STANDARD: Ist die Buhlschaft auch nicht Teil der Theaterwelt?

Tscheplanowa: Auf gewisse Art nein. Im Jedermann denkt ein Mann über sein Leben nach, die Buhlschaft, der Glaube, der Tod, die Guten Werke stehen relativ gleichbedeutend nebeneinander. Die Buhlschaft ist für mich mehr Aspekt als Rolle. Mich interessiert, wie das Ganze gestaltet ist.

STANDARD: Die Buhlschaft symbolisiert das Weibliche. Sie dagegen spielen gerne Männerrollen.

Tscheplanowa: Ich hatte das Glück, auch Männerrollen verkörpern zu dürfen. Aber ich habe auch viele klassische Frauenrollen wie die Maria Stuart oder Stella gespielt. Tacheles gesprochen: Es gibt fleischlich sicher besser ausgestattete Frauen als mich, die den Domplatz zum Schmachten bringen. Ich weiß nicht, ob das mit mir auch funktionieren wird. Ich bin kein Anschmachtobjekt.

STANDARD: Wie gehen Sie mit all den Klischees um, mit denen die Buhlschaft überfrachtet ist?

Tscheplanowa: Ich will das Klischee nicht unbedingt angreifen. Ich positioniere mich aber dazu. Es ist ein bisschen so wie beim Gretchen: Da gibt es eine gewisse Bühnentradition, da gibt es den Stücktext, und da gibt es die Klischees. All das versuchte ich zu verkörpern. Dazu addiere ich das, was ich sagen möchte. Ich kann den Jedermann nicht mit Gewalt in das Jahr 2019 schleppen. Wenn ich etwas Aktuelles ausdrücken möchte, spiele ich einen neuen Autor.

STANDARD: Haben Sie nicht den Anspruch, eine emanzipierte Buhlschaft zu spielen?

Tscheplanowa: Der Jedermann wurde vor hundert Jahren geschrieben, und man könnte ihn natürlich auch als Frau besetzen.
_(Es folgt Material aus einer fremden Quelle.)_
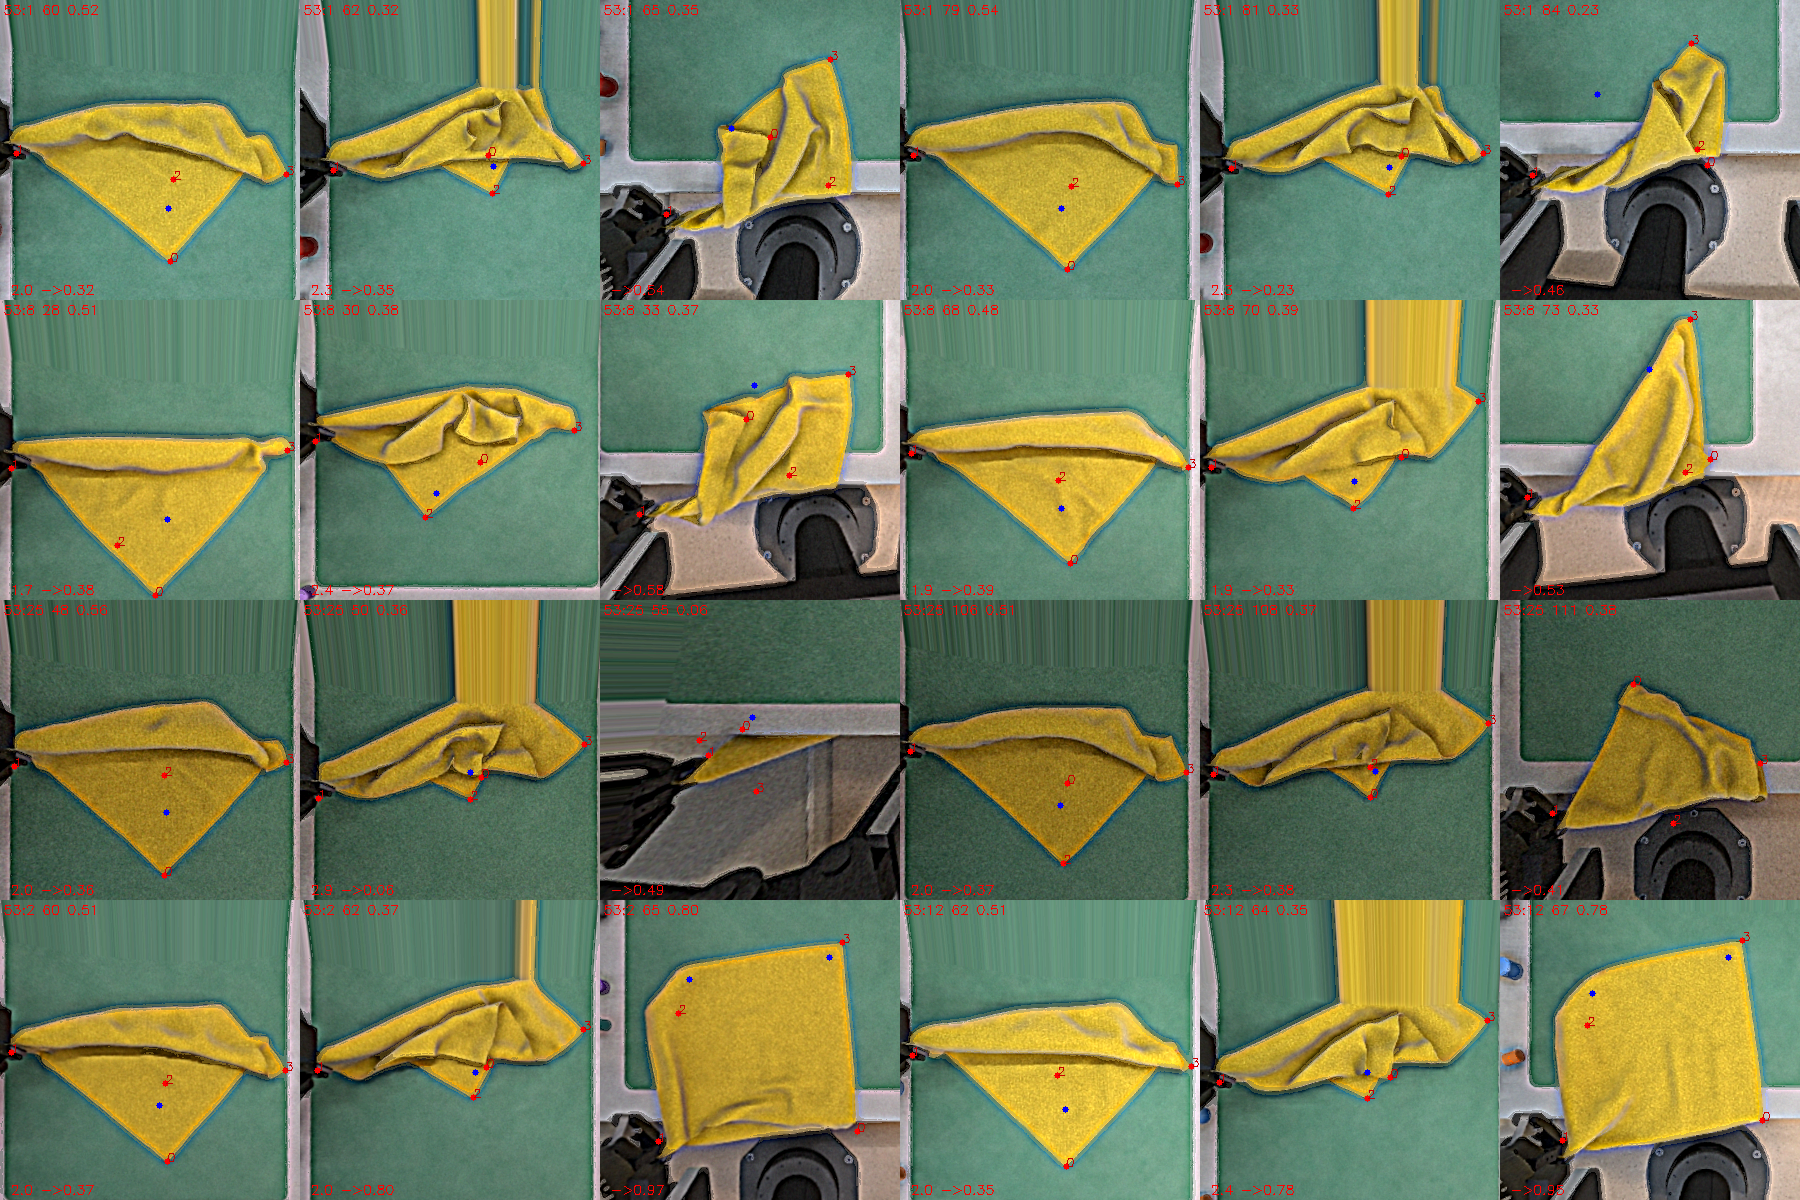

Könnte. Allerdings müsste man den Text dafür umschreiben. Das wäre dann wohl eine Überfrachtung mit zu viel Aktualität.

STANDARD: Es wird derzeit diskutiert, inwieweit Frauen am Theater adäquat repräsentiert sind.

Tscheplanowa: Mir wurden nie Steine in den Weg gelegt. Ich arbeite genauso gern mit Frauen wie mit Männern zusammen. Es gibt im Theater sehr viele begabte Frauen.

STANDARD: Die Statistiken sagen, dass Frauen am Theater unterrepräsentiert sind. Ärgert Sie das?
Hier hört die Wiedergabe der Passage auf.